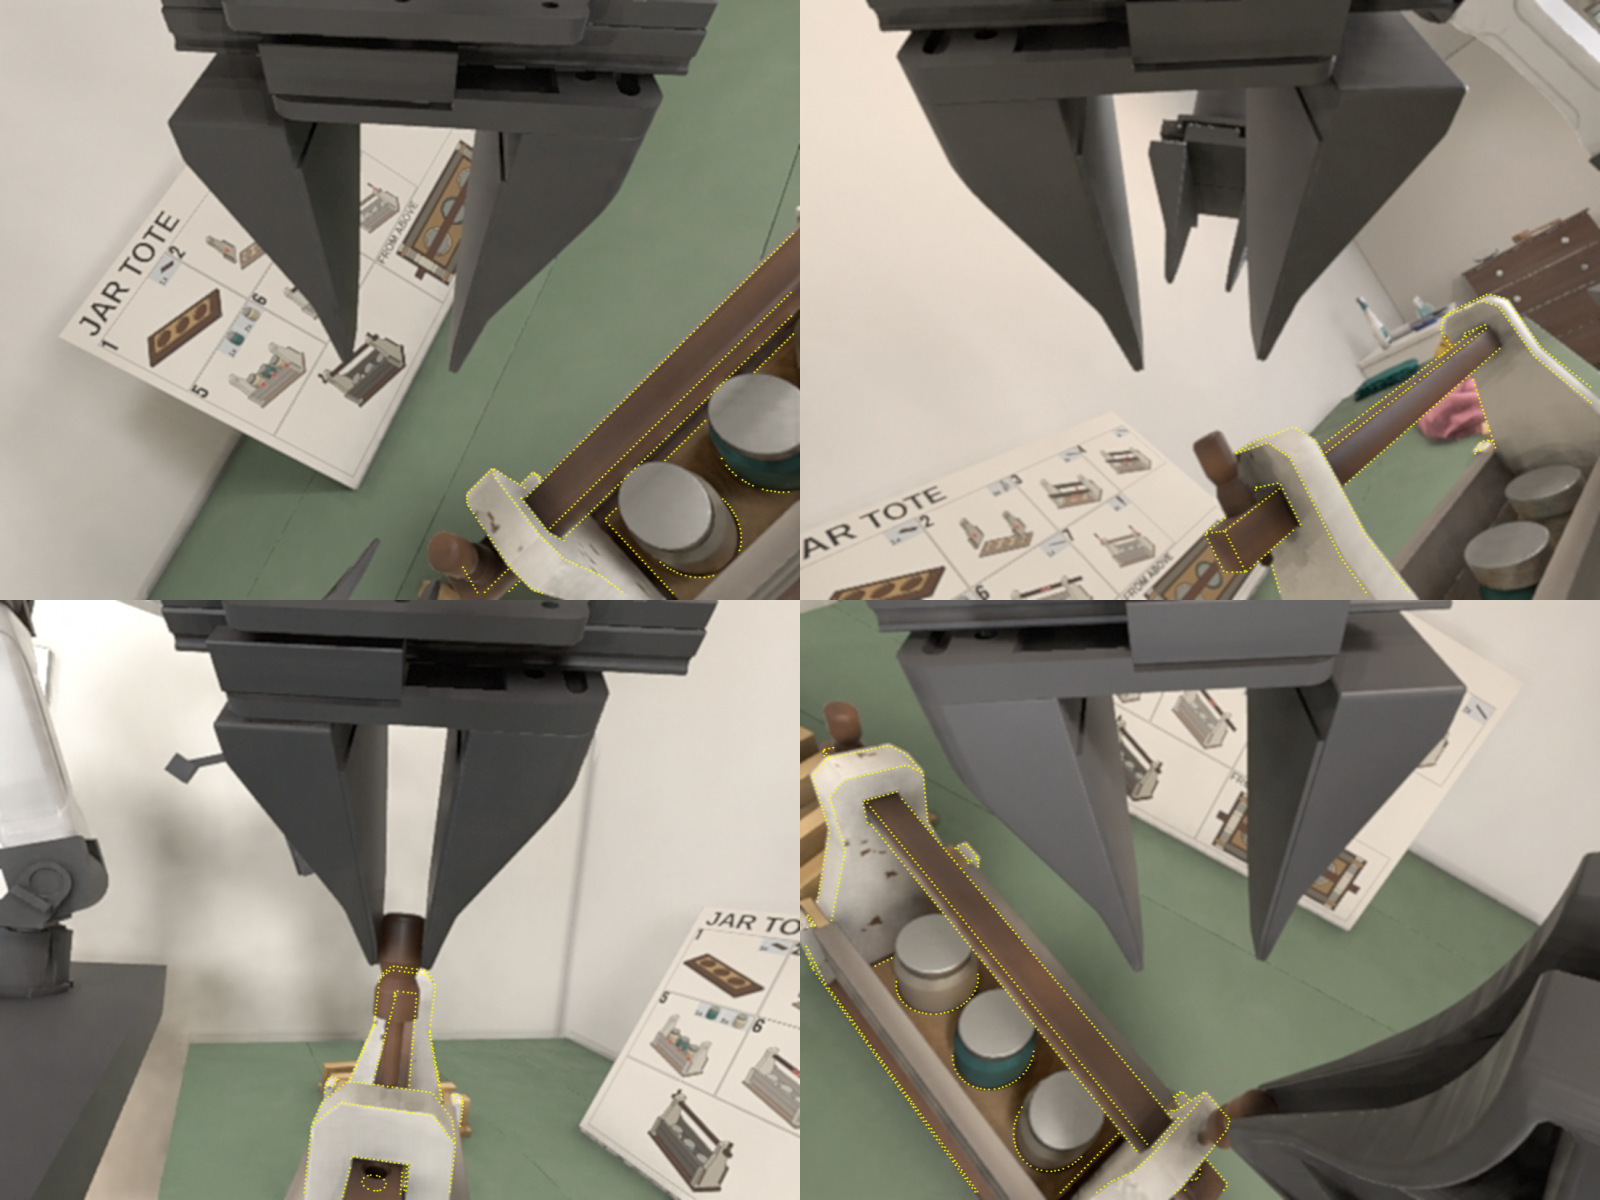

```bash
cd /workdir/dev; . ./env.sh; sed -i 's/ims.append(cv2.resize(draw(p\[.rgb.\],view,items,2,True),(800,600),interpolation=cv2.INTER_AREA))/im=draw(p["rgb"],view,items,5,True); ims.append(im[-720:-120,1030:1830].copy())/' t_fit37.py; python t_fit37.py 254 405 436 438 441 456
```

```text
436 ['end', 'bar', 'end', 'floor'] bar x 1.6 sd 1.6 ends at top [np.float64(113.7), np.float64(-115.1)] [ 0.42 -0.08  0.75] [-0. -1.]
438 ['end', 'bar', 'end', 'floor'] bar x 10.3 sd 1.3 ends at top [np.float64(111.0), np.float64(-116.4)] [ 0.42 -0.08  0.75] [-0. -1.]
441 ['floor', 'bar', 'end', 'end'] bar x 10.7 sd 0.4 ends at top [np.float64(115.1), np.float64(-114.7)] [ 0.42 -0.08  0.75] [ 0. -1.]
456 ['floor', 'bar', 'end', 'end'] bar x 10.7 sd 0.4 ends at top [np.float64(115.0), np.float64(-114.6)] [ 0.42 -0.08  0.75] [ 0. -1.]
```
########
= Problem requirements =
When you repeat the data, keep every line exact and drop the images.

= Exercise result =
```bash
cd /workdir/dev; . ./env.sh; sed -i 's/ims.append(cv2.resize(draw(p\[.rgb.\],view,items,2,True),(800,600),interpolation=cv2.INTER_AREA))/im=draw(p["rgb"],view,items,5,True); ims.append(im[-720:-120,1030:1830].copy())/' t_fit37.py; python t_fit37.py 254 405 436 438 441 456
```

```text
436 ['end', 'bar', 'end', 'floor'] bar x 1.6 sd 1.6 ends at top [np.float64(113.7), np.float64(-115.1)] [ 0.42 -0.08  0.75] [-0. -1.]
438 ['end', 'bar', 'end', 'floor'] bar x 10.3 sd 1.3 ends at top [np.float64(111.0), np.float64(-116.4)] [ 0.42 -0.08  0.75] [-0. -1.]
441 ['floor', 'bar', 'end', 'end'] bar x 10.7 sd 0.4 ends at top [np.float64(115.1), np.float64(-114.7)] [ 0.42 -0.08  0.75] [ 0. -1.]
456 ['floor', 'bar', 'end', 'end'] bar x 10.7 sd 0.4 ends at top [np.float64(115.0), np.float64(-114.6)] [ 0.42 -0.08  0.75] [ 0. -1.]
```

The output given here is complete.